Cookies helpen ons onze services aan te bieden. Door onze services te gebruiken stemt u in met het gebruik van onze cookies.

Goossens, Thomas

BalkTiu.jpg


Historicus en priester Th.J.A.J. (Thomas) Goossens (1882-1970) is stichter van de Rooms Katholieke Handelshoogeschool en van 1927-1930 eerste rector magnificus. Hij vervult het rectoraat ook in de jaren 1934-1935 en 1940-1941.

Goossens.jpg

Goossens studeert geschiedenis aan de Universiteit van Amsterdam, waar hij in 1917 cum laude promoveert op het proefschrift ‘Franciscus Sonnius in de pamfletten’. Tot 1921 is hij leraar geschiedenis en Nederlands aan het kleinseminarie in Sint-Michielsgestel.

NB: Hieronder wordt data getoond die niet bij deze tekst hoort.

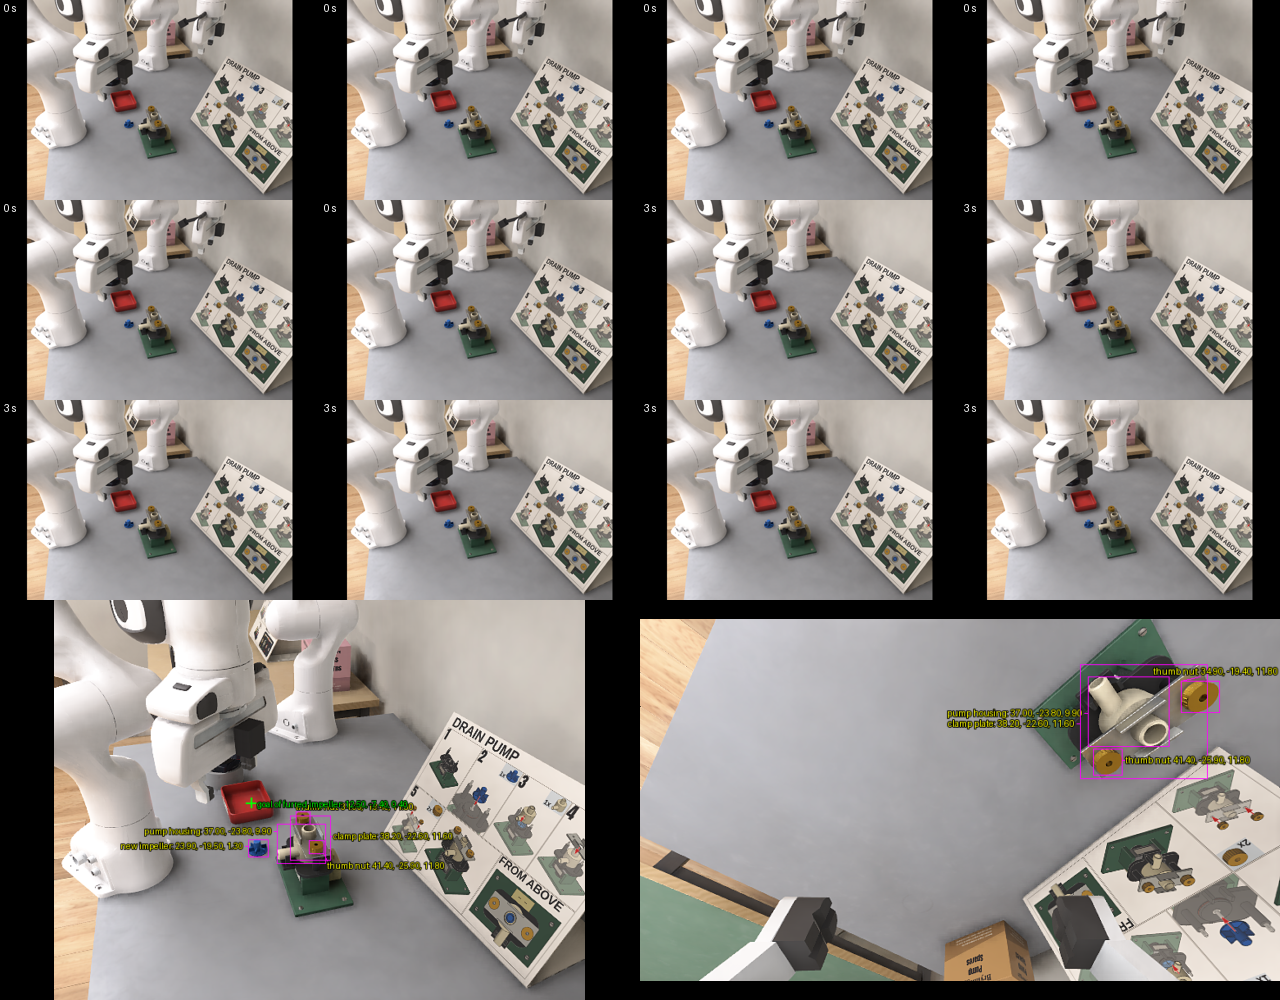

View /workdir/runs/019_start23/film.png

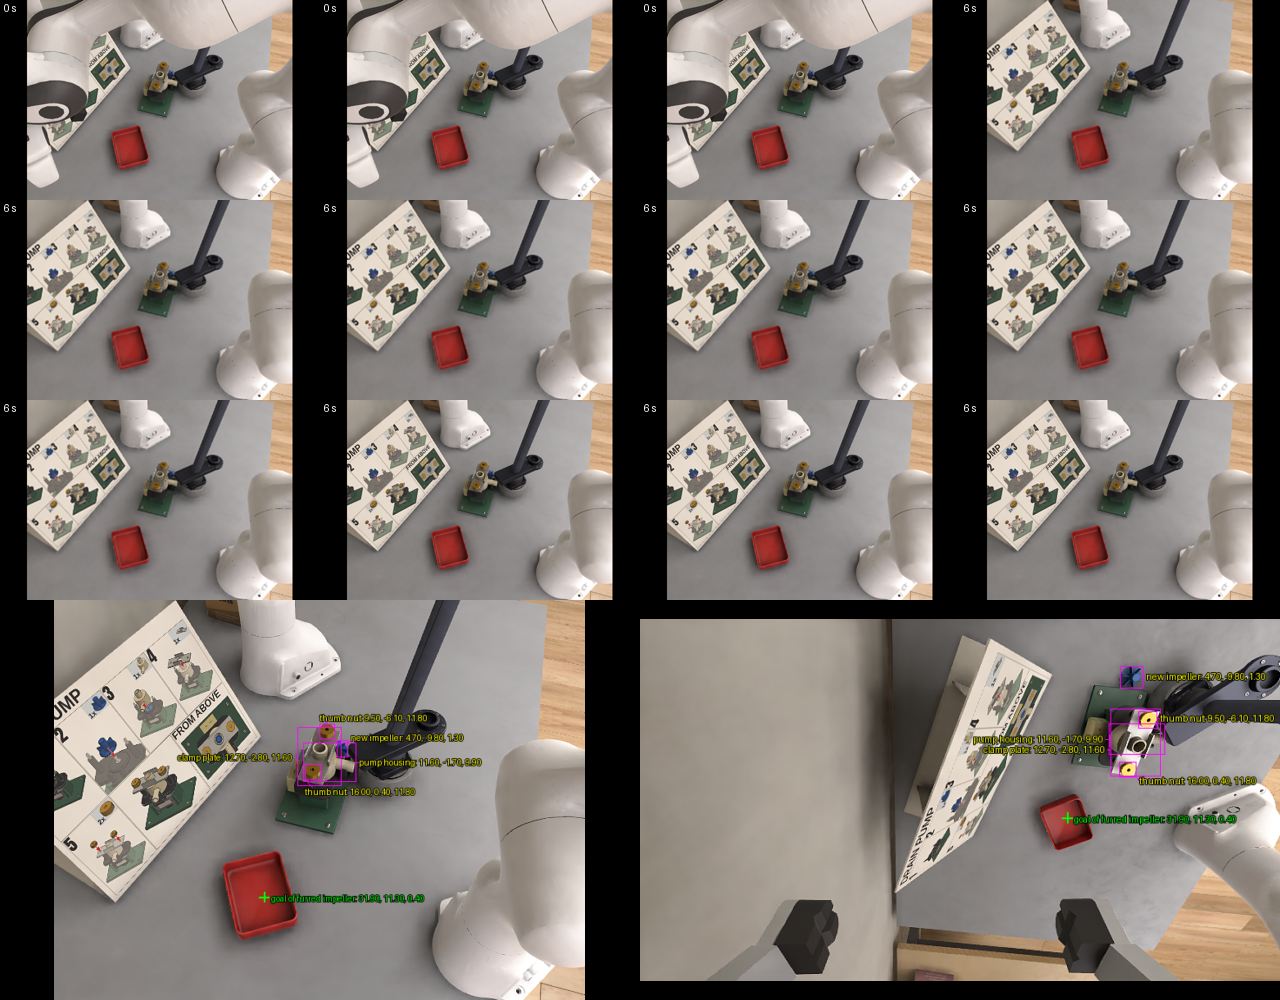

In 1922 volgt hij Hendrik Moller* op als rector van de Katholieke Leergangen, de Tilburgse opleiding voor leraren in het middelbaar onderwijs (dat in Brabant in die tijd nog maar matig ontwikkeld was).

Inzet voor hoger onderwijs in Brabant

Nadat Nijmegen in 1923 een katholieke universiteit kreeg, zet Goossens zich in om in Tilburg dan in elk geval een instituut voor hoger onderwijs in de handelswetenschappen gevestigd te krijgen. Dat leidt – na veel moeilijkheden - in 1927 tot de stichting van de Rooms Katholieke Handelshoogeschool, de rechtsvoorganger van Tilburg University. Goossens wordt zowel rector, hoogleraar Economische geschiedenis van de middeleeuwen als ook (financieel) beheerder van de instelling. Die laatste rol levert hem een reputatie van overmatige zuinigheid op, ondanks het excuus dat de touwtjes in de eerste decennia zorgvuldig aan elkaar geknoopt dienen te worden door de economische crisis in de jaren dertig en de Tweede Wereldoorlog. In 1942 wordt Goossens tien weken door de Duitse bezetter geïnterneerd in het gijzelaarskamp in Haaren.

Geschiedkundig werk

Brabant en de katholieke zaak gaan Goossens aan het hart. Als medeoprichter van de tijdschriften Bossche Bijdragen en het in Tilburg uitgegeven Historisch Tijdschrift droeg hij bij aan de kerkelijke en katholieke geschiedschrijving. Zijn diesredes handelen regelmatig over geschiedenis van het ‘arme Brabant’.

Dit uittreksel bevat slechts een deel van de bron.